Güneş doğuyordu. Birkaç saat içinde dükkanlar açılacak, pazar yerleri dolacak ve insanlar günlük koşuşturmalarına başlayacaklardı. Bu sırada ben önceki günü tekrar yaşayacaktım. Bugünün dünden, yarının bugünden hiçbir farkı olmayacaktı.
Dışarıda devam eden hayatın sesleri beni hayallere sürükleyecek, farkında olmadan umut  tekrar bütün benliğimi saracaktı. Sonra gerçeklik bir tokat gibi yüzüme çarptığındaysa aklımda aynı sorular yankılanıp duracak ve beni aynı tüketen döngüyle baş başa bırakacaktı.
Beni kurtarmaya gelen birileri olacak mı?
Nerede olduğumu bilen var mı?
Dahada önemlisi, dışarıda beni hatırlayan birileri var mı?
"Neden buradayım?" diye sormayı bırakmıştım. Merak ediyordum. Hem de ilk günkü kadar ama yanıtını asla alamamıştım. Merak duygum taze kalsa da bu sorunun cevabına duyduğum korku zamanla azalmış ve yok olmuştu. Artık bambaşka bir sorunun cevabına duyduğum korku vardı içimde.

Derin bir nefes alıp ayağa kalktım. Biraz ilerimde duran ölü tarantuladan gözlerimi ayırmadan bacaklarımı esnettim. Bulunduğum zindan diğer yeraltı zindanlarından farklı olarak bir kulezindandı. Tek hücreden oluşuyordu o da kulenin tepesindeydi. Kulenin dışarıya açılan bir kapısı yoktu. Altındaki uzun tünellerden saraya bağlanıyordu. Bu şeyde büyük olasılıkla tünellere aitti. Gece yarısı tıslamalarını duyduğumda ve meşalenin zayıf ışığında devasa bacaklarını gördüğümde bütün kanım çekilmişti. Şimdi parçalanmış ve ezilmiş ölüsüne baktığımda yine bütün vücudum geriliyordu. Tekrar canlanacak ve bana saldıracak korkusuyla güneş doğana kadar gözlerimi üstünden çekememiştim.

Parmaklıklara yaklaşarak muhafızların geldiğine dair herhangi bir işaret aradım. Kule sessizdi. Uzaktan gelen konuşmalar ya da birbirine sürten metalin sesi yoktu.
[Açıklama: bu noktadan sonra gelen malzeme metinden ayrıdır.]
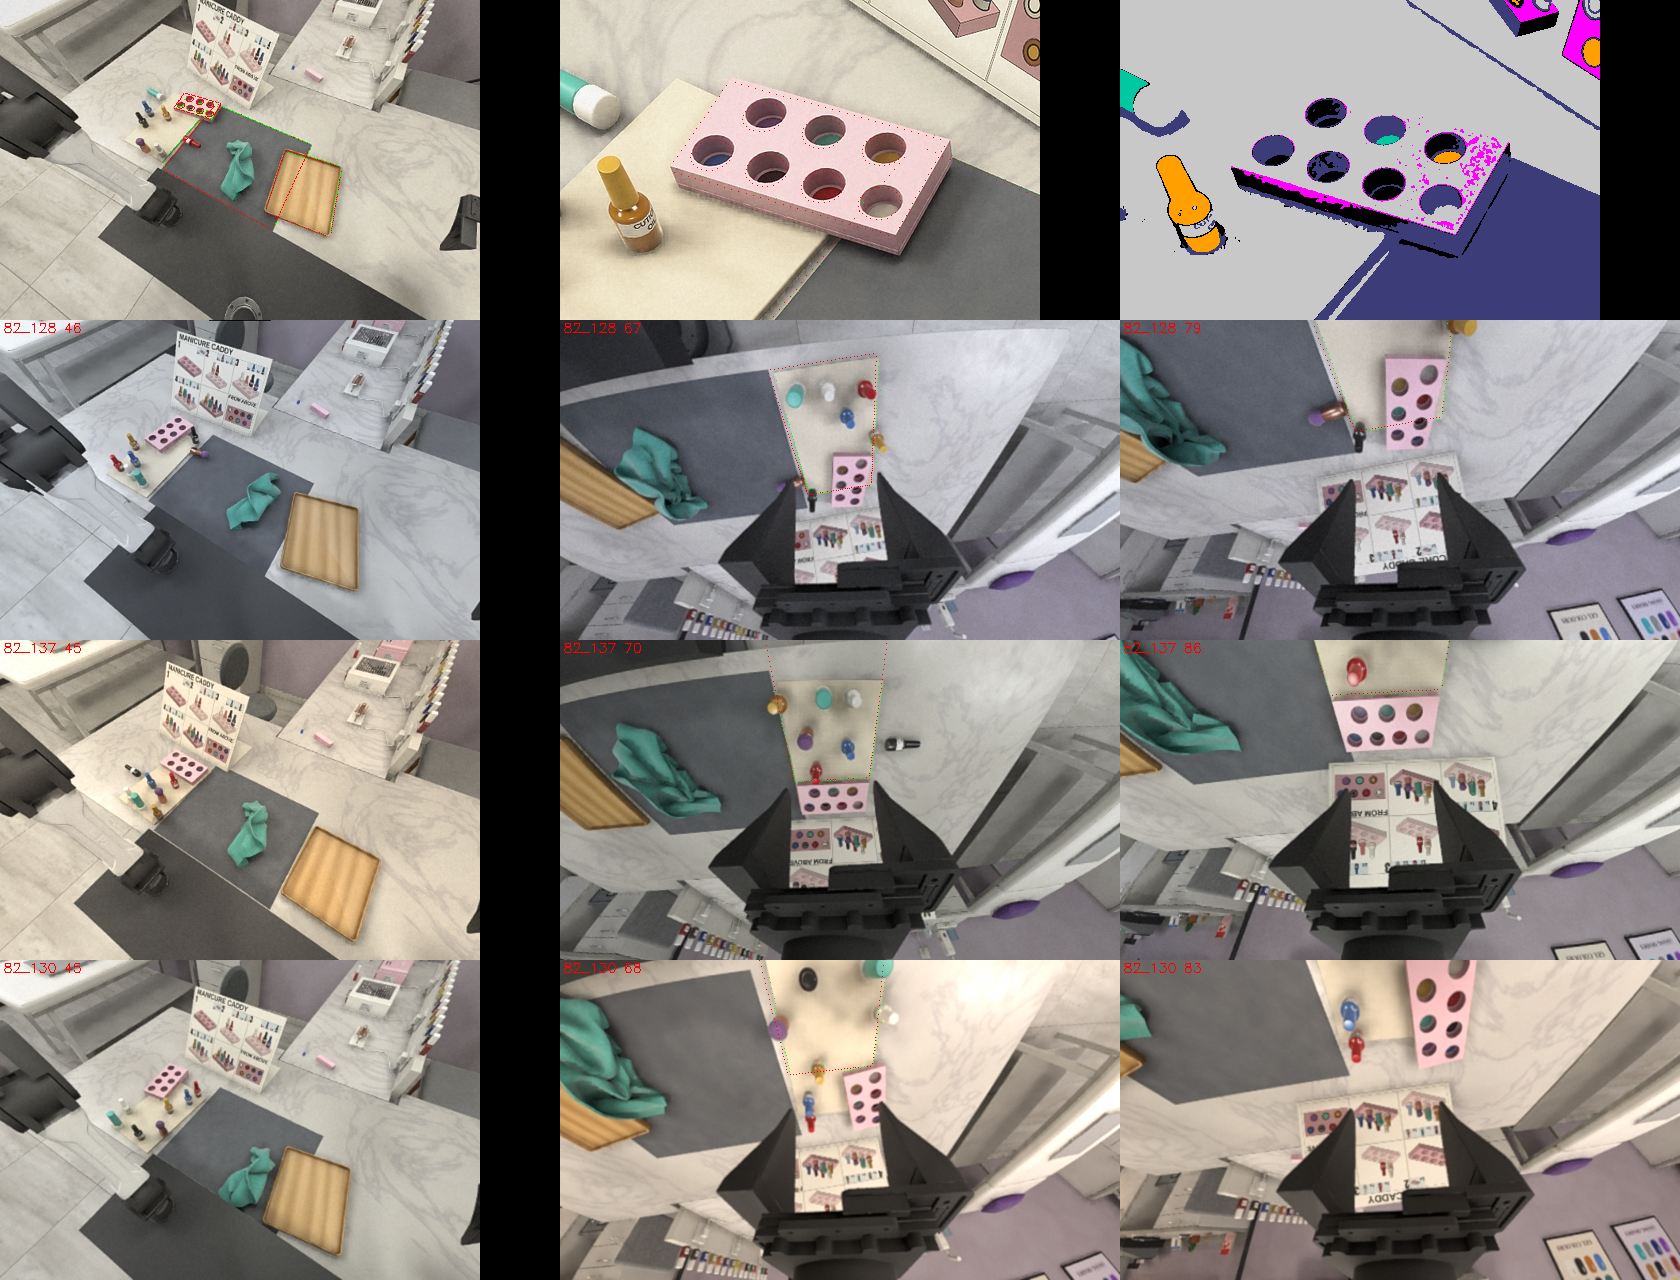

Parmaklıkların ardında başında durmaya değer bir mahkum olmayınca istedikleri gibi gelip gitmeleri, hatta hiç gelmemeleri normaldi. Ben hiçbir zaman tehlikeli olmamıştım. Kulenin bizzat kraliçe tarafından korunması bir yana, buraya tıkıldığımda henüz çocuktum. Zayıftım. Şimdi de öyleyim. Hatta o çocuktan çok daha zayıfım. Bundan ötürü onlar için kundaktaki bir bebekten farksızdım.

Saatler sonra muhafızların geldiğinin habercisi olan, hücremin altı kat aşağısındaki tünel kapısının sesi duyuldu. Volta atmayı bırakıp hücrenin ortasındaki yerimi aldım ve beklemeye başladım. Nihayet kahvaltı yapabileceğim düşüncesiyle guruldayan mideme baskı uygularken diğer yandan duyacağım hakaretlere ve aşağılanmalara kendimi hazırlıyordum.
Sessizce tekrarladım. "Bugün duyacaklarını daha önce de duydun. Kırılmak yok. Bunu herkese yapıyorlar. Bütün suçlulara."
Ama ben suçlu değilim. "Sus." Kafamı sallayarak zihnimdeki sesi boğmaya çalıştım. Güneş çoktan doğmuştu. Artık gardını indirmek için çok geçti.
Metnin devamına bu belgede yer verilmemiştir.